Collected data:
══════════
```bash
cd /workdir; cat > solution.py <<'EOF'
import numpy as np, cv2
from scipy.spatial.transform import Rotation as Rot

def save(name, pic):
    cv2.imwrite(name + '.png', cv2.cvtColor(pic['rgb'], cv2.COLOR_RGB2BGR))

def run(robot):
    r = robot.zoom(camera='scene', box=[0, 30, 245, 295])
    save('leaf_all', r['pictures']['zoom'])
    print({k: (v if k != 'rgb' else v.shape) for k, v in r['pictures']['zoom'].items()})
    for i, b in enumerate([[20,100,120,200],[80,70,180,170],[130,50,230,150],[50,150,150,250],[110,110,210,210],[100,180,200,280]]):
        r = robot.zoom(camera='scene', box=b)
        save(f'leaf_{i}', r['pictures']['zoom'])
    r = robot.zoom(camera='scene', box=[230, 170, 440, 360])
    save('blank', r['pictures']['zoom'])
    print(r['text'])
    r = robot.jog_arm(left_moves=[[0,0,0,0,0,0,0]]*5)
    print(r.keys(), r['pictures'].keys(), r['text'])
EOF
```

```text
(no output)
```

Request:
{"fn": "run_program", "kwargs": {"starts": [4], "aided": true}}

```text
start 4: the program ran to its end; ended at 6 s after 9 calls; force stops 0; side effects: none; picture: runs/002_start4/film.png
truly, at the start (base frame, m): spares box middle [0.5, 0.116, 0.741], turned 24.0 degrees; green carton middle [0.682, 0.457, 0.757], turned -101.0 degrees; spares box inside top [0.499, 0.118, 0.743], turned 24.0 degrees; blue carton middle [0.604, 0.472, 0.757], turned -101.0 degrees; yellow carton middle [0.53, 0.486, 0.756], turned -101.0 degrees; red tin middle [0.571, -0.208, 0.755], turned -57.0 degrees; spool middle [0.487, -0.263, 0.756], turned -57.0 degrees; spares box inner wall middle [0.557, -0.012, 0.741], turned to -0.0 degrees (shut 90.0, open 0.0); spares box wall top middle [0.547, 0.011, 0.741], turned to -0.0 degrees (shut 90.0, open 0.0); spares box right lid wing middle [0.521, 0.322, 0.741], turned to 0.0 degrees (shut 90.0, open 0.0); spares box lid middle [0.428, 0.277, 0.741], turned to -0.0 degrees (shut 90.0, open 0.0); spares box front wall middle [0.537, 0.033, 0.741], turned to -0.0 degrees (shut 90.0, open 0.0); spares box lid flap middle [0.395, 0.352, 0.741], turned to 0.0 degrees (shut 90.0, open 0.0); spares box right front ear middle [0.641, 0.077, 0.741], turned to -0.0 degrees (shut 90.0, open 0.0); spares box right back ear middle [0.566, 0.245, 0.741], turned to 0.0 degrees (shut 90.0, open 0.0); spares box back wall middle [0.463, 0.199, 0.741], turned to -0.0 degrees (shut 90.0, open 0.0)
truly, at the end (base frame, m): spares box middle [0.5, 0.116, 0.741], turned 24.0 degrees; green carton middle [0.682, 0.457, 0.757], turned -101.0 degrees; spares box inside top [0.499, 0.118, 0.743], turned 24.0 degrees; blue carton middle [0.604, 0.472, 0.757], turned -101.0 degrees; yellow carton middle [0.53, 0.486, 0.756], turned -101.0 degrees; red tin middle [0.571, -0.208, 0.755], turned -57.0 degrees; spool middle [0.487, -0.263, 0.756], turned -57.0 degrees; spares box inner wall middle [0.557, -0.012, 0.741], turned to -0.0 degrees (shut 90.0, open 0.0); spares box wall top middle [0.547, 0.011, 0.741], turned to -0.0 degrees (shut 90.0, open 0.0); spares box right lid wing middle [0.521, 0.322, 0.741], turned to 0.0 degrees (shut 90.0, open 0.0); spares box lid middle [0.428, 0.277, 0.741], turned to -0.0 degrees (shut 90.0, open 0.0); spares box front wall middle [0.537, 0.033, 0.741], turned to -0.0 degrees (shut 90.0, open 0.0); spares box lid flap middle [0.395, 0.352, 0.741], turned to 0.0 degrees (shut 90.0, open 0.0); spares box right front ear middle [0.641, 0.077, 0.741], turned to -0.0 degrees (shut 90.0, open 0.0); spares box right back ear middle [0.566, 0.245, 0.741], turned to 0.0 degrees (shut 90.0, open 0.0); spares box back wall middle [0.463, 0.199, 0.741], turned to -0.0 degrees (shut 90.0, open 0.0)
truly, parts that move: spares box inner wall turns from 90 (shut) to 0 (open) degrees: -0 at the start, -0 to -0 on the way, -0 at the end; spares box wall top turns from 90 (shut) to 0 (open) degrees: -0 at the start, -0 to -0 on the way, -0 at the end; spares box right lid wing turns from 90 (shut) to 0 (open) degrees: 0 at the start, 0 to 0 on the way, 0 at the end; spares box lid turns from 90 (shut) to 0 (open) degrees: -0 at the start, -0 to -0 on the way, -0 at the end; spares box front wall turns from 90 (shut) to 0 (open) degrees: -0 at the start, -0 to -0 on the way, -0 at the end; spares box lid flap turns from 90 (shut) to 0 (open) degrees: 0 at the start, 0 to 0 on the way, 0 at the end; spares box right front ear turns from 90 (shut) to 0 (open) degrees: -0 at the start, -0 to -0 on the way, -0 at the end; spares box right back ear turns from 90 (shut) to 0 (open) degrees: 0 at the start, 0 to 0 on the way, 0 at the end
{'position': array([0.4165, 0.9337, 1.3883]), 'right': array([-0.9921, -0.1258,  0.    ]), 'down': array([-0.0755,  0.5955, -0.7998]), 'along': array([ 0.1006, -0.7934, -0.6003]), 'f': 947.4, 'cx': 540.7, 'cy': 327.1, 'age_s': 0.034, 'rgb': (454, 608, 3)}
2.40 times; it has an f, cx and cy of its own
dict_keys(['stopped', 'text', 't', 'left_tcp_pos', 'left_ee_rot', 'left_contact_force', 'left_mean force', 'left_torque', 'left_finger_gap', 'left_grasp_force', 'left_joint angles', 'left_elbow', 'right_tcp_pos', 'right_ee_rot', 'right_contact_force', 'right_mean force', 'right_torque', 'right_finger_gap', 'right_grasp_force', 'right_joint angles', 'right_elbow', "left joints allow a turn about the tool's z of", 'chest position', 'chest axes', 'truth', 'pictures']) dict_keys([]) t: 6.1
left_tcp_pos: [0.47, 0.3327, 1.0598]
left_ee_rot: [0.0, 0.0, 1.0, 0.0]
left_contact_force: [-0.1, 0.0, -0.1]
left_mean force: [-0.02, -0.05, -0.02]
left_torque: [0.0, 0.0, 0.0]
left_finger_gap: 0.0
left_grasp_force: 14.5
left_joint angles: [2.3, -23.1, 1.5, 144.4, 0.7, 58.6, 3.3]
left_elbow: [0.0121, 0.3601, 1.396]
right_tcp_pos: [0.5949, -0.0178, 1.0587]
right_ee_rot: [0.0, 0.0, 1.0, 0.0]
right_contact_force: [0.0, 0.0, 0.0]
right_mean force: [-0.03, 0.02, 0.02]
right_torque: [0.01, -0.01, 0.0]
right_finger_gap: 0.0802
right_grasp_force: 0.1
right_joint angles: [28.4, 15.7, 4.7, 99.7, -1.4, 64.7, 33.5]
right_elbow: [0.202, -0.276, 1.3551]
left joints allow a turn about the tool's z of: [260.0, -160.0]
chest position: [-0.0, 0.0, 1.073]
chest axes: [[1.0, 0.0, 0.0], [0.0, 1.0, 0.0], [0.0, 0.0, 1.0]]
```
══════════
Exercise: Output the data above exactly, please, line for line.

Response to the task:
```bash
cd /workdir; cat > solution.py <<'EOF'
import numpy as np, cv2
from scipy.spatial.transform import Rotation as Rot

def save(name, pic):
    cv2.imwrite(name + '.png', cv2.cvtColor(pic['rgb'], cv2.COLOR_RGB2BGR))

def run(robot):
    r = robot.zoom(camera='scene', box=[0, 30, 245, 295])
    save('leaf_all', r['pictures']['zoom'])
    print({k: (v if k != 'rgb' else v.shape) for k, v in r['pictures']['zoom'].items()})
    for i, b in enumerate([[20,100,120,200],[80,70,180,170],[130,50,230,150],[50,150,150,250],[110,110,210,210],[100,180,200,280]]):
        r = robot.zoom(camera='scene', box=b)
        save(f'leaf_{i}', r['pictures']['zoom'])
    r = robot.zoom(camera='scene', box=[230, 170, 440, 360])
    save('blank', r['pictures']['zoom'])
    print(r['text'])
    r = robot.jog_arm(left_moves=[[0,0,0,0,0,0,0]]*5)
    print(r.keys(), r['pictures'].keys(), r['text'])
EOF
```

```text
(no output)
```

Request:
{"fn": "run_program", "kwargs": {"starts": [4], "aided": true}}

```text
start 4: the program ran to its end; ended at 6 s after 9 calls; force stops 0; side effects: none; picture: runs/002_start4/film.png
truly, at the start (base frame, m): spares box middle [0.5, 0.116, 0.741], turned 24.0 degrees; green carton middle [0.682, 0.457, 0.757], turned -101.0 degrees; spares box inside top [0.499, 0.118, 0.743], turned 24.0 degrees; blue carton middle [0.604, 0.472, 0.757], turned -101.0 degrees; yellow carton middle [0.53, 0.486, 0.756], turned -101.0 degrees; red tin middle [0.571, -0.208, 0.755], turned -57.0 degrees; spool middle [0.487, -0.263, 0.756], turned -57.0 degrees; spares box inner wall middle [0.557, -0.012, 0.741], turned to -0.0 degrees (shut 90.0, open 0.0); spares box wall top middle [0.547, 0.011, 0.741], turned to -0.0 degrees (shut 90.0, open 0.0); spares box right lid wing middle [0.521, 0.322, 0.741], turned to 0.0 degrees (shut 90.0, open 0.0); spares box lid middle [0.428, 0.277, 0.741], turned to -0.0 degrees (shut 90.0, open 0.0); spares box front wall middle [0.537, 0.033, 0.741], turned to -0.0 degrees (shut 90.0, open 0.0); spares box lid flap middle [0.395, 0.352, 0.741], turned to 0.0 degrees (shut 90.0, open 0.0); spares box right front ear middle [0.641, 0.077, 0.741], turned to -0.0 degrees (shut 90.0, open 0.0); spares box right back ear middle [0.566, 0.245, 0.741], turned to 0.0 degrees (shut 90.0, open 0.0); spares box back wall middle [0.463, 0.199, 0.741], turned to -0.0 degrees (shut 90.0, open 0.0)
truly, at the end (base frame, m): spares box middle [0.5, 0.116, 0.741], turned 24.0 degrees; green carton middle [0.682, 0.457, 0.757], turned -101.0 degrees; spares box inside top [0.499, 0.118, 0.743], turned 24.0 degrees; blue carton middle [0.604, 0.472, 0.757], turned -101.0 degrees; yellow carton middle [0.53, 0.486, 0.756], turned -101.0 degrees; red tin middle [0.571, -0.208, 0.755], turned -57.0 degrees; spool middle [0.487, -0.263, 0.756], turned -57.0 degrees; spares box inner wall middle [0.557, -0.012, 0.741], turned to -0.0 degrees (shut 90.0, open 0.0); spares box wall top middle [0.547, 0.011, 0.741], turned to -0.0 degrees (shut 90.0, open 0.0); spares box right lid wing middle [0.521, 0.322, 0.741], turned to 0.0 degrees (shut 90.0, open 0.0); spares box lid middle [0.428, 0.277, 0.741], turned to -0.0 degrees (shut 90.0, open 0.0); spares box front wall middle [0.537, 0.033, 0.741], turned to -0.0 degrees (shut 90.0, open 0.0); spares box lid flap middle [0.395, 0.352, 0.741], turned to 0.0 degrees (shut 90.0, open 0.0); spares box right front ear middle [0.641, 0.077, 0.741], turned to -0.0 degrees (shut 90.0, open 0.0); spares box right back ear middle [0.566, 0.245, 0.741], turned to 0.0 degrees (shut 90.0, open 0.0); spares box back wall middle [0.463, 0.199, 0.741], turned to -0.0 degrees (shut 90.0, open 0.0)
truly, parts that move: spares box inner wall turns from 90 (shut) to 0 (open) degrees: -0 at the start, -0 to -0 on the way, -0 at the end; spares box wall top turns from 90 (shut) to 0 (open) degrees: -0 at the start, -0 to -0 on the way, -0 at the end; spares box right lid wing turns from 90 (shut) to 0 (open) degrees: 0 at the start, 0 to 0 on the way, 0 at the end; spares box lid turns from 90 (shut) to 0 (open) degrees: -0 at the start, -0 to -0 on the way, -0 at the end; spares box front wall turns from 90 (shut) to 0 (open) degrees: -0 at the start, -0 to -0 on the way, -0 at the end; spares box lid flap turns from 90 (shut) to 0 (open) degrees: 0 at the start, 0 to 0 on the way, 0 at the end; spares box right front ear turns from 90 (shut) to 0 (open) degrees: -0 at the start, -0 to -0 on the way, -0 at the end; spares box right back ear turns from 90 (shut) to 0 (open) degrees: 0 at the start, 0 to 0 on the way, 0 at the end
{'position': array([0.4165, 0.9337, 1.3883]), 'right': array([-0.9921, -0.1258,  0.    ]), 'down': array([-0.0755,  0.5955, -0.7998]), 'along': array([ 0.1006, -0.7934, -0.6003]), 'f': 947.4, 'cx': 540.7, 'cy': 327.1, 'age_s': 0.034, 'rgb': (454, 608, 3)}
2.40 times; it has an f, cx and cy of its own
dict_keys(['stopped', 'text', 't', 'left_tcp_pos', 'left_ee_rot', 'left_contact_force', 'left_mean force', 'left_torque', 'left_finger_gap', 'left_grasp_force', 'left_joint angles', 'left_elbow', 'right_tcp_pos', 'right_ee_rot', 'right_contact_force', 'right_mean force', 'right_torque', 'right_finger_gap', 'right_grasp_force', 'right_joint angles', 'right_elbow', "left joints allow a turn about the tool's z of", 'chest position', 'chest axes', 'truth', 'pictures']) dict_keys([]) t: 6.1
left_tcp_pos: [0.47, 0.3327, 1.0598]
left_ee_rot: [0.0, 0.0, 1.0, 0.0]
left_contact_force: [-0.1, 0.0, -0.1]
left_mean force: [-0.02, -0.05, -0.02]
left_torque: [0.0, 0.0, 0.0]
left_finger_gap: 0.0
left_grasp_force: 14.5
left_joint angles: [2.3, -23.1, 1.5, 144.4, 0.7, 58.6, 3.3]
left_elbow: [0.0121, 0.3601, 1.396]
right_tcp_pos: [0.5949, -0.0178, 1.0587]
right_ee_rot: [0.0, 0.0, 1.0, 0.0]
right_contact_force: [0.0, 0.0, 0.0]
right_mean force: [-0.03, 0.02, 0.02]
right_torque: [0.01, -0.01, 0.0]
right_finger_gap: 0.0802
right_grasp_force: 0.1
right_joint angles: [28.4, 15.7, 4.7, 99.7, -1.4, 64.7, 33.5]
right_elbow: [0.202, -0.276, 1.3551]
left joints allow a turn about the tool's z of: [260.0, -160.0]
chest position: [-0.0, 0.0, 1.073]
chest axes: [[1.0, 0.0, 0.0], [0.0, 1.0, 0.0], [0.0, 0.0, 1.0]]
```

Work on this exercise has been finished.